Abstract
Pulmonary hypertension is a highly prevalent complication of sickle cell disease and is a strong risk factor for early mortality. However, the pathophysiological mechanisms by which sickle hemoglobin leads to pulmonary vasculopathy remain unclear. Transgenic mice provide opportunities for mechanistic studies of vascular pathophysiology in an animal model of severe sickle cell disease. Using micro-cardiac catheterization we found that all mice expressing exclusively human sickle hemoglobin develop pulmonary hypertension. Recognizing that the NO pathways can have complex abnormalities in other conditions of pulmonary hypertension, the NO axis in sickle mice was assessed by multiple methods. From a mechanistic standpoint the mice exhibit profound pulmonary and systemic endothelial dysfunction and vascular instability characterized by diminished responses to authentic nitric oxide (NO), NO donors and endothelium-dependent pulmonary vasodilators, and enhanced responses to vaso-constrictors. However, endothelium-independent vasodilation in the sickle mice was normal. Mechanisms of vasculopathy in sickle mice involve global dysregulation of the NO-axis: impaired constitutive nitric oxide synthase activity with loss of eNOS coupling (dimerization), increased NO scavenging by plasma hemoglobin and superoxide, increased arginase activity, and depleted intravascular nitrite reserves. Consistent with a functional rather than structural defect, light microscopy and computed tomography of the lungs revealed no plexogenic arterial remodeling, thrombi/emboli, or inflammation. Transplanting sickle marrow into wild-type mice conferred the same phenotype.
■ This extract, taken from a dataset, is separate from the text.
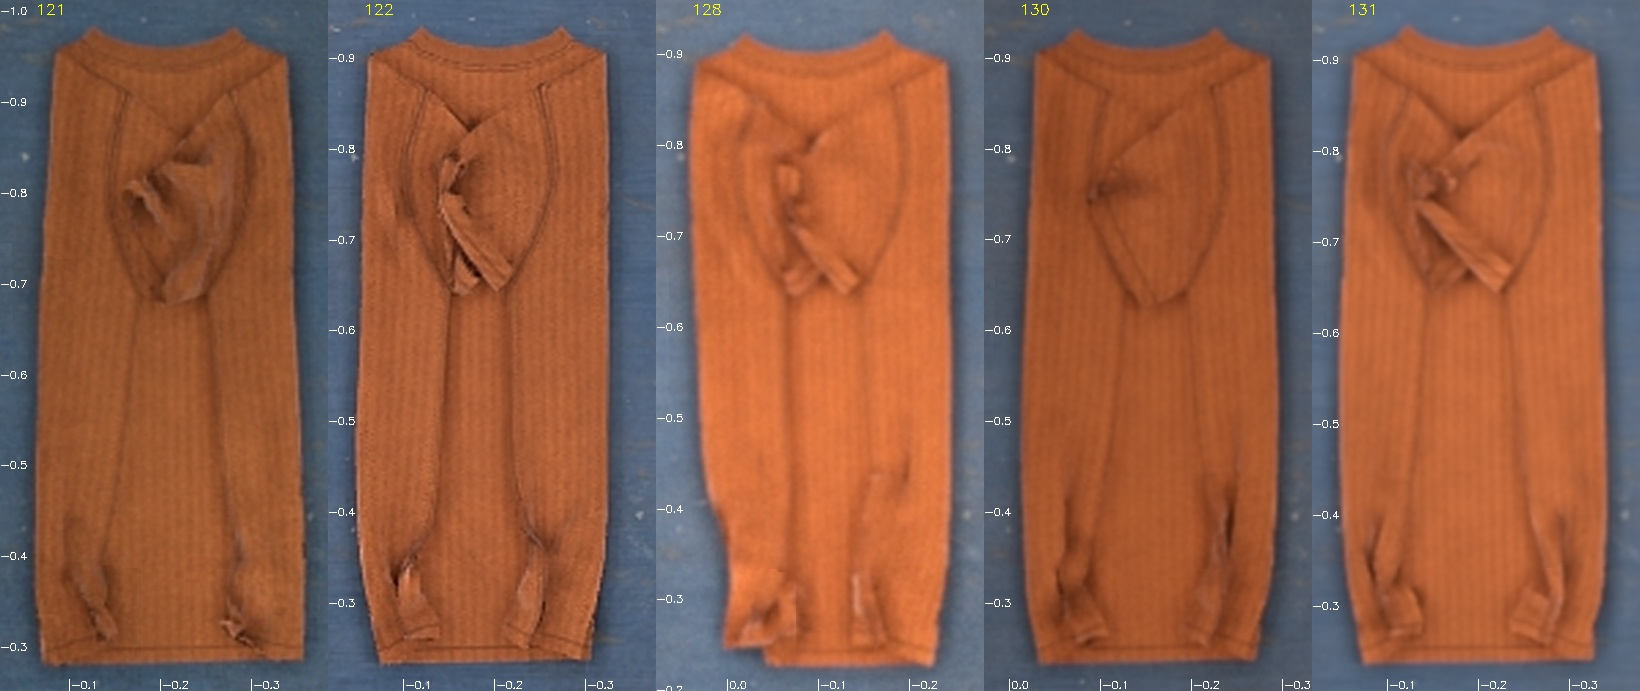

Similar pathobiology was observed in a non-sickle mouse model of acute alloimmune hemolysis, supporting a major role of hemolysis as a mechanism for this dysregulation of NO and vasculopathy. In this study, alloimmune hemolytic mice were chosen for comparison in order to generalize beyond hemoglobinopathies. Future analogous studies with thalassemic mice may be useful to model pulmonary hypertension in human thalassemia intermedia. In conclusion, this animal model extends the evidence for global impairment in NO responsiveness and NO production in sickle cell disease, and suggests that hemolytic anemia is associated with endothelial dysfunction and pulmonary hypertension.
Disclosures: LLH & MTG have research funding from INO Therapeutics for a clinical trial of inhaled nitric oxide for sickle cell vaso-occlusive pain.